Wednesday, November 5, 2014

An Asperger Conversation in the Oddest of Places

I made the trip to Vancouver yesterday and each and every time I travel internationally I fear the point where the passport is inspected. It wasn't bad when I traveled internationally at first because I was always with my dad and I didn't have to do the talking, but this being my fourth trip abroad (does Canada count as "abroad"? I did go to Latvia and there very much qualifies, but is abroad meaning country or ocean?) I've become a bit confident in my speaking skills in those situations to not arouse suspicion. 

We landed in Vancouver and for the first time, I think, in all my flights this year I had a 100% uneventful and nothing of any worthiness to note.

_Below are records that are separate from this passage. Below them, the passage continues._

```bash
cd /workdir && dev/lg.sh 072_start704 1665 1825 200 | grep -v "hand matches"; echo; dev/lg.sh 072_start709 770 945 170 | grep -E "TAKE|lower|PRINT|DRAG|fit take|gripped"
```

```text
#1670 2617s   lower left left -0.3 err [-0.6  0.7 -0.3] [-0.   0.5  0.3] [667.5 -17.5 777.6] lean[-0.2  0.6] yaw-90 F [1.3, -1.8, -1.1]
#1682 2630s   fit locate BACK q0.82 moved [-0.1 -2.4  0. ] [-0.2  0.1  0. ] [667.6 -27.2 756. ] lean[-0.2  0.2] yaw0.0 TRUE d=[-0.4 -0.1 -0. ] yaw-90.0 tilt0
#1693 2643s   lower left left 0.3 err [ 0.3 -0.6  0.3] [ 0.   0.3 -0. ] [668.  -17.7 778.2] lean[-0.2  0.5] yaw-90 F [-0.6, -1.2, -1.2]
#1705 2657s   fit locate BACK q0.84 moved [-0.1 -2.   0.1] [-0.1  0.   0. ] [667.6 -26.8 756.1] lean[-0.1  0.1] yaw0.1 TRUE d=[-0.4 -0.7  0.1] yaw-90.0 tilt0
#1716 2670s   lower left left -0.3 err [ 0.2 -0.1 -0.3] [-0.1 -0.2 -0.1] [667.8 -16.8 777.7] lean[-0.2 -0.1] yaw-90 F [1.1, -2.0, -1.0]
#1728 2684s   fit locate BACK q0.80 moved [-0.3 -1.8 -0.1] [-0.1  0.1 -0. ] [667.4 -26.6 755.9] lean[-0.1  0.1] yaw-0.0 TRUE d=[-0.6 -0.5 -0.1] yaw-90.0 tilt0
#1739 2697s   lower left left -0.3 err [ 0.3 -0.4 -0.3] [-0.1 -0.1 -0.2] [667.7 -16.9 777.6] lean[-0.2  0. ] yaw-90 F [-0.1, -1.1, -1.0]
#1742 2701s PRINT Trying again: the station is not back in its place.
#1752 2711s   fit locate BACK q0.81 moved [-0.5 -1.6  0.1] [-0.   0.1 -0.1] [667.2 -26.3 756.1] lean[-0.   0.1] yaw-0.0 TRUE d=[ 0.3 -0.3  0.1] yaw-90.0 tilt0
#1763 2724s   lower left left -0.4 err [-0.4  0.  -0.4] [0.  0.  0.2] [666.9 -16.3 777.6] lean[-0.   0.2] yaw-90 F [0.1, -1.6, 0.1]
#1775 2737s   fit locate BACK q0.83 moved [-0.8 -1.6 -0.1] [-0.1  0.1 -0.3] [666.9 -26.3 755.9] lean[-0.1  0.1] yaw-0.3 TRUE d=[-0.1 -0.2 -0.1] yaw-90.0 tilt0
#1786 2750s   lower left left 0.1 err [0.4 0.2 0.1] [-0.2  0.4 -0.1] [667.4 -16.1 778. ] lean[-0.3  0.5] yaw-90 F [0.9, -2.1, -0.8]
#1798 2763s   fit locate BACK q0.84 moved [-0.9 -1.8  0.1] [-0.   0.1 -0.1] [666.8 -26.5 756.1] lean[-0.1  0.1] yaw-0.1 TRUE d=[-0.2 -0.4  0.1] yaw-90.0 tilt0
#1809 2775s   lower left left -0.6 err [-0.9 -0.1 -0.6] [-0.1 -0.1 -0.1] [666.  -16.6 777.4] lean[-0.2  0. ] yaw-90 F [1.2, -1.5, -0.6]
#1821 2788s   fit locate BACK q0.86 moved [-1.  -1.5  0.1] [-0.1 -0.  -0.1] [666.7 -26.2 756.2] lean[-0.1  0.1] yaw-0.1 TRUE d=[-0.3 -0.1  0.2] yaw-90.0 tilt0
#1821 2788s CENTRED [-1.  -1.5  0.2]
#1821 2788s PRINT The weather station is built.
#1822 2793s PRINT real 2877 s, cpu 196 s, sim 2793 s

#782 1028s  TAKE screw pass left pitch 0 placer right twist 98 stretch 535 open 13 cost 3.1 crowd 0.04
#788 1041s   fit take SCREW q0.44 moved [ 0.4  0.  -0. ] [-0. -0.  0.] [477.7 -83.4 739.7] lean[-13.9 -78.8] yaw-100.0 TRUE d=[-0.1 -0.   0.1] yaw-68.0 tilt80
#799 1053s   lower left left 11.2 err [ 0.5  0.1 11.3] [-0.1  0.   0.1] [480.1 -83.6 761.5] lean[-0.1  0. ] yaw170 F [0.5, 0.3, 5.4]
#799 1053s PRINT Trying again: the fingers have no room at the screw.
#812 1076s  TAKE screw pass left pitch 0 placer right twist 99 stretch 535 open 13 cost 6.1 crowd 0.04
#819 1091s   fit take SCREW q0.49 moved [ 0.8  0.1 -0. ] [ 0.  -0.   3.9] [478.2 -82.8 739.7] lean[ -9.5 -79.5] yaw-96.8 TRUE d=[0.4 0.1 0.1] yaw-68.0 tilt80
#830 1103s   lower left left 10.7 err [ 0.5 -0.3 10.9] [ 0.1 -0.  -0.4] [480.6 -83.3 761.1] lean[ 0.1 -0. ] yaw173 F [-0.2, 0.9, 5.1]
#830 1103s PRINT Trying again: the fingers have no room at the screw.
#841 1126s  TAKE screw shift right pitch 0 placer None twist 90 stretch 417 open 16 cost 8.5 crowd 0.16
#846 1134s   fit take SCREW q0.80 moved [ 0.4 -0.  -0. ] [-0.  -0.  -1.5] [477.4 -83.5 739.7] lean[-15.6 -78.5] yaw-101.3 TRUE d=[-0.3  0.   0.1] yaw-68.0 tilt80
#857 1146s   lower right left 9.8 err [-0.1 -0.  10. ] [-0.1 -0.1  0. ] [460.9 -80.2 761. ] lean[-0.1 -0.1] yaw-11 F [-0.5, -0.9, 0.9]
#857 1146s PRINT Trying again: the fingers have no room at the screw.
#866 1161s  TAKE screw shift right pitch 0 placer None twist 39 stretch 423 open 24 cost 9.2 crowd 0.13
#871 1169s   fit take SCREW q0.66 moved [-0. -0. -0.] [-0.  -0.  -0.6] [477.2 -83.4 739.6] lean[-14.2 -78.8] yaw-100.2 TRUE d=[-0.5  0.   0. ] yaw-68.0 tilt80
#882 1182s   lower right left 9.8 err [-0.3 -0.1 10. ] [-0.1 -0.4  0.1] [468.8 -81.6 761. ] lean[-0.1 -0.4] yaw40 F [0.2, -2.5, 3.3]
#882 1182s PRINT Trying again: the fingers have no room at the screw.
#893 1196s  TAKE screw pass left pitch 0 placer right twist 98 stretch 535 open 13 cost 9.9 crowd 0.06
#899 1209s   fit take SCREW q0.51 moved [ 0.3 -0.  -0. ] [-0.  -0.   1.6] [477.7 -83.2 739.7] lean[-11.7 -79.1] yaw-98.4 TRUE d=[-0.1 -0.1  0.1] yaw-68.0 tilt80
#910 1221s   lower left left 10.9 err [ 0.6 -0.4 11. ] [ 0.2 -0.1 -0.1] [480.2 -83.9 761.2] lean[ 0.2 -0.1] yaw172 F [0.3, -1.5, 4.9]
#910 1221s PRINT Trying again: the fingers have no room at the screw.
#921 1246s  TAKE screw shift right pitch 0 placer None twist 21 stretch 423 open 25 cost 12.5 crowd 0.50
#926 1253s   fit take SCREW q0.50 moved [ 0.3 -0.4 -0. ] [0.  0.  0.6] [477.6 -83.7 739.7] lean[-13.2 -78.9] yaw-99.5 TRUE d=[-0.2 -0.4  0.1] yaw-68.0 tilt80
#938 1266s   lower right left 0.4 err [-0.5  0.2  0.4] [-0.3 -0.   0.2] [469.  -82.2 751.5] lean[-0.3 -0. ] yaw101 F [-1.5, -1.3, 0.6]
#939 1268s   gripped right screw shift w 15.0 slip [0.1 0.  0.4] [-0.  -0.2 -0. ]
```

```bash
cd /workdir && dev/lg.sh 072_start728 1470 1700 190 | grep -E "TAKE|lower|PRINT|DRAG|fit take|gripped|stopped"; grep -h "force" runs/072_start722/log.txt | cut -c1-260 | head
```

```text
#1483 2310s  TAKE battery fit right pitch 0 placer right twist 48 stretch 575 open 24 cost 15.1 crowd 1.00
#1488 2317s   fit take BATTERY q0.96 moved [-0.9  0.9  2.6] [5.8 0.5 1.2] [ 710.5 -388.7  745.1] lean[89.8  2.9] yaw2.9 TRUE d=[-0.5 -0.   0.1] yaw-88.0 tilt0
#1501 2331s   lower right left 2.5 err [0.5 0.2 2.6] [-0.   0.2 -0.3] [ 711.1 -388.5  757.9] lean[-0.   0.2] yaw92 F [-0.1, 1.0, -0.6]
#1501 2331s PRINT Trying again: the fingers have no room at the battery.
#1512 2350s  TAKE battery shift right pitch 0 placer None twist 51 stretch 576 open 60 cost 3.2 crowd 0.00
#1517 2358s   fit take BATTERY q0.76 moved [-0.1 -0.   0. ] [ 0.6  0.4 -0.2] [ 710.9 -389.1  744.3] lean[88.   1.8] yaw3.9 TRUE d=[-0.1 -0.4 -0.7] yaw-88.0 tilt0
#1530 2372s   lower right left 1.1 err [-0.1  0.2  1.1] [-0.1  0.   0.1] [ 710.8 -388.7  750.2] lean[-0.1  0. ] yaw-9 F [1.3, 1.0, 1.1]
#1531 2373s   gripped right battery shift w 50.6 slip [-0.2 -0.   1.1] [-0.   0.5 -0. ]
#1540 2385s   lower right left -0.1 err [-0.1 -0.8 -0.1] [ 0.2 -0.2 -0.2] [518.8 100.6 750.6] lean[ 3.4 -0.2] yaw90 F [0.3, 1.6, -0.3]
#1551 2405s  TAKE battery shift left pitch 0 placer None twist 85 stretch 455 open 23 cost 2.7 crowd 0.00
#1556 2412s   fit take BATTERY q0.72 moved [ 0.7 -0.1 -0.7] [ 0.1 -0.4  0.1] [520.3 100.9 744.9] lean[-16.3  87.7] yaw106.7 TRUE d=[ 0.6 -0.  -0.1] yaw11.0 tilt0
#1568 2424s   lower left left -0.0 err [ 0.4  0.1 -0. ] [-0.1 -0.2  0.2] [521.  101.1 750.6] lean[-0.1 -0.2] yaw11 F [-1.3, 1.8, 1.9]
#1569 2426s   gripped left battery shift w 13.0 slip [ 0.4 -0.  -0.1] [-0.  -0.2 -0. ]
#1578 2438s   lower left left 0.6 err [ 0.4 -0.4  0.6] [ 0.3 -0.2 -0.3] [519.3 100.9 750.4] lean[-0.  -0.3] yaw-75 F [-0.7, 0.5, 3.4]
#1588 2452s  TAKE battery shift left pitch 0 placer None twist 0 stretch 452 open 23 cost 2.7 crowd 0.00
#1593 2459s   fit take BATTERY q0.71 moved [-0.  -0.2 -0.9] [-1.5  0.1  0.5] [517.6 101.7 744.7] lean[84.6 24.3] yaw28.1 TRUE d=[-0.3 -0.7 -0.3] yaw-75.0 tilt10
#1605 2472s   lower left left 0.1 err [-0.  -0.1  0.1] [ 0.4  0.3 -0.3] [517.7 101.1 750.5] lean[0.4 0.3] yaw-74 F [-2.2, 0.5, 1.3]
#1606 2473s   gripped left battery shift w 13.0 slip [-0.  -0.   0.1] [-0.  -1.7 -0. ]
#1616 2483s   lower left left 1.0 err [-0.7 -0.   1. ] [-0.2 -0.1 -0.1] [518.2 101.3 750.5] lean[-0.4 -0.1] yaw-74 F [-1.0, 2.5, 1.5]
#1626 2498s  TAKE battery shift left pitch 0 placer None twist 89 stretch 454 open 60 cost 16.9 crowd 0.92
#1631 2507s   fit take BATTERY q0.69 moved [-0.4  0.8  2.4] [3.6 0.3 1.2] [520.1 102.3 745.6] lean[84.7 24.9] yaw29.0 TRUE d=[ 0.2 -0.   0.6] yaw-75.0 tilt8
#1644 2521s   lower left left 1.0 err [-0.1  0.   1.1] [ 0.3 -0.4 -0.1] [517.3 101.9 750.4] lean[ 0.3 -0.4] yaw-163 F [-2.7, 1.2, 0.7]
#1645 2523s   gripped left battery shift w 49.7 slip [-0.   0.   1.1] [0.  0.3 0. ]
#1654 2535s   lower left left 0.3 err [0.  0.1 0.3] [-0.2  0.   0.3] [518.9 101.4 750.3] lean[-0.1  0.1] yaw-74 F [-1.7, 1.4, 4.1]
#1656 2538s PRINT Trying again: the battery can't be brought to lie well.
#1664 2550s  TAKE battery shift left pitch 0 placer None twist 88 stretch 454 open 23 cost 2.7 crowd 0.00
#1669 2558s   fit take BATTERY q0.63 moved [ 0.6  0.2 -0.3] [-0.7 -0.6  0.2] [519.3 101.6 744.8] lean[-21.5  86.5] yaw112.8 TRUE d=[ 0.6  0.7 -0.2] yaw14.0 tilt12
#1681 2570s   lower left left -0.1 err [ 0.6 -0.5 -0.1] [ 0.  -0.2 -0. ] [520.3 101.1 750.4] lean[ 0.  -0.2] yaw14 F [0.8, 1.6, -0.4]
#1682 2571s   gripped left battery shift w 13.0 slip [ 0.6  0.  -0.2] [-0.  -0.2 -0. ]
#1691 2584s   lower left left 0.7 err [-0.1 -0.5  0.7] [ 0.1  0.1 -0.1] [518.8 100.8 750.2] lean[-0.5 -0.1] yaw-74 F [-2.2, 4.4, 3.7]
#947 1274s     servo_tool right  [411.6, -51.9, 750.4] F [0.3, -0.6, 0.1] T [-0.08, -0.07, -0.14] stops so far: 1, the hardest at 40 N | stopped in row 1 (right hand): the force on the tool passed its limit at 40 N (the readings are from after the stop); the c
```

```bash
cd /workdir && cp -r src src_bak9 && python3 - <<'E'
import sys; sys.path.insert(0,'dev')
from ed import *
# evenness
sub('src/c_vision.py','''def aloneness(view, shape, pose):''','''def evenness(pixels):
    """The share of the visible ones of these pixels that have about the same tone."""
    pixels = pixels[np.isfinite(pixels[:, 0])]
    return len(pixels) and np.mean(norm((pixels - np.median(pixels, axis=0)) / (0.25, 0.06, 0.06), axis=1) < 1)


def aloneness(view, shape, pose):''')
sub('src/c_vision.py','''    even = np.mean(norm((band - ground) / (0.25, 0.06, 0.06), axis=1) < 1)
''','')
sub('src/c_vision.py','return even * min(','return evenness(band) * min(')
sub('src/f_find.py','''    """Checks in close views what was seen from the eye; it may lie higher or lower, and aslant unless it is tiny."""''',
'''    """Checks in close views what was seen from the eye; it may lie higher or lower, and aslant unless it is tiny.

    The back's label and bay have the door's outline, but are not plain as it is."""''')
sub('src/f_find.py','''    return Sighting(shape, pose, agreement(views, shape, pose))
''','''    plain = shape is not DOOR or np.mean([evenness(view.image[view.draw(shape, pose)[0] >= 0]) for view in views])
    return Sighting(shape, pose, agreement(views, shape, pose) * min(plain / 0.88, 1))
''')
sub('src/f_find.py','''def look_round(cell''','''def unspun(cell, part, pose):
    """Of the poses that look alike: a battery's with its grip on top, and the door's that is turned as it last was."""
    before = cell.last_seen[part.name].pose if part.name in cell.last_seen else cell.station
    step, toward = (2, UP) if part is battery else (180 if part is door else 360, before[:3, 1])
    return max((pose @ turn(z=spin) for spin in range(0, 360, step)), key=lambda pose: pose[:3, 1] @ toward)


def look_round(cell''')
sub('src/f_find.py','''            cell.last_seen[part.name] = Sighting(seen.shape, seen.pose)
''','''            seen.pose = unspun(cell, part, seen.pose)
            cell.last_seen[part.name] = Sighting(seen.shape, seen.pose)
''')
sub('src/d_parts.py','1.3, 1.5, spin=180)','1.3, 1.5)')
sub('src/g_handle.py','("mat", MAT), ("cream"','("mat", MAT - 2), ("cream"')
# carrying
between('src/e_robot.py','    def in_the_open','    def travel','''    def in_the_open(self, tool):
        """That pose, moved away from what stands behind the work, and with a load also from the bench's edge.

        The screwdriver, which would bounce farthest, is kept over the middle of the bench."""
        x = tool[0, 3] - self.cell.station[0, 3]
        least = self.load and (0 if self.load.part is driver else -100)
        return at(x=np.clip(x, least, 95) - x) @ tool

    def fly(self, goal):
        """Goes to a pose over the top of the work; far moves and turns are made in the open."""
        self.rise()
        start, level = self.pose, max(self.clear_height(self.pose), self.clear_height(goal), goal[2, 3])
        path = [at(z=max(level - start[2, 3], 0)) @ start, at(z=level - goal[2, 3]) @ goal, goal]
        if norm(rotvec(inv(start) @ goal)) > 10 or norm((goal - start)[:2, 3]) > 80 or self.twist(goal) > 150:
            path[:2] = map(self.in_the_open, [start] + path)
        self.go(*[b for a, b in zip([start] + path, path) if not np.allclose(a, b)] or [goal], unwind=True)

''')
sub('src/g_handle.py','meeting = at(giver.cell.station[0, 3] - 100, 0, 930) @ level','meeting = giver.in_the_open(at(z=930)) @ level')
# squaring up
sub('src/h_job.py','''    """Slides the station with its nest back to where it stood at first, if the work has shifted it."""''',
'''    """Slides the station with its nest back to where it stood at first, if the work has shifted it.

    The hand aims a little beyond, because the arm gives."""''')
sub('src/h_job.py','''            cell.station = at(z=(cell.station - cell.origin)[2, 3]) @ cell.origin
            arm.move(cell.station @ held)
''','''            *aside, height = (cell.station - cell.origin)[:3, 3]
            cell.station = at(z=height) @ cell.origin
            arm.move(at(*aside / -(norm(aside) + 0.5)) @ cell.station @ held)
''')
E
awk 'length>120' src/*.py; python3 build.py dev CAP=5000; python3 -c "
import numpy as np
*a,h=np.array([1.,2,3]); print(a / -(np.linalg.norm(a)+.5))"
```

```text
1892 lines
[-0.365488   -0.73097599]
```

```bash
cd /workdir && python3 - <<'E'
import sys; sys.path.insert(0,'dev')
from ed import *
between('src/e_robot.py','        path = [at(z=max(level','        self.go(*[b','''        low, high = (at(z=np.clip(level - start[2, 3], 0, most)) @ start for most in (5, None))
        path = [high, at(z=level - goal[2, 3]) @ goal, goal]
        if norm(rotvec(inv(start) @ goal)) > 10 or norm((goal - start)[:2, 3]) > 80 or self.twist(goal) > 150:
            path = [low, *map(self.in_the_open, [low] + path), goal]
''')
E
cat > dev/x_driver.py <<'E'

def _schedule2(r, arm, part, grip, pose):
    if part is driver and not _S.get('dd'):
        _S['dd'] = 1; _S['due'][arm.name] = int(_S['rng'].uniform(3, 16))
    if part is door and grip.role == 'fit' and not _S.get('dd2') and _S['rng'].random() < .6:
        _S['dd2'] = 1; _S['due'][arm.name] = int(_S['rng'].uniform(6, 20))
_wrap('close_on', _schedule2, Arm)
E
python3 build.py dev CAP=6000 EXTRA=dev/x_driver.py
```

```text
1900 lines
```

Thank goodness! Anyway, the cattle herding process began and we went left then right then left and down an escalator to the passport control area where my anxiety began to rise as I'm always sure I am going to say the wrong thing. Coming back from Latvia in 2008 I learned border checkpoint people don't appreciate anything remotely considered a joke. There was a question, "how much money are you carrying?" and I responded, because the normal question is, "are you carrying over $10,000?" with, "less than $10,000." To which then after I was required to say the exact amount I was carrying which I had to count and he watched me count all $17 in $1's. I didn't want a repeat of this story!

It became my turn to approach the podium and the questions stated off all about Ebola. There were about a dozen different questions on this the the question was, "what line of work are you in?" and if you ever want to see a perplexed look you should see a reaction when I say, "Autism ambassador and also an author." It's certainly not your run of the mill job and obviously this opens up a whole host of questions and it did so she asked, "what's that?"

Ah yes, the "what's that?" question. I explained that I go across Missouri, and sometime across the country, talking about autism and Aspergers. She the said "Aspergers is such a mysterious difference, isn't it?" There was something about her tone which made me comfortable. Maybe it was because she didn't say disease and she worded it with a positive tone. That being said I opened up and said that I, myself have it and she said, "Yeah, I sort of picked up on that by your lack of eye contact." From there the conversation went to my late diagnosis and how I took it which I then explained about that horrid website I found when I first was diagnosed to now nearing a career speaking total of 50,000 people reached and she said, "I don't know how you'll take this, but I just want to say good for you. Good for you! You probably don't fully understand that though, right?" She knew me all too well which tells me something; the level of knowledge she had tells me that the staff there do get so form of autism training. Either that or there was a personal connection to it, but the way she said "mysterious difference" leads me to think that there was no personal connection but she's learned about it somewhere else which that leads me to such a burning level of hope within me. 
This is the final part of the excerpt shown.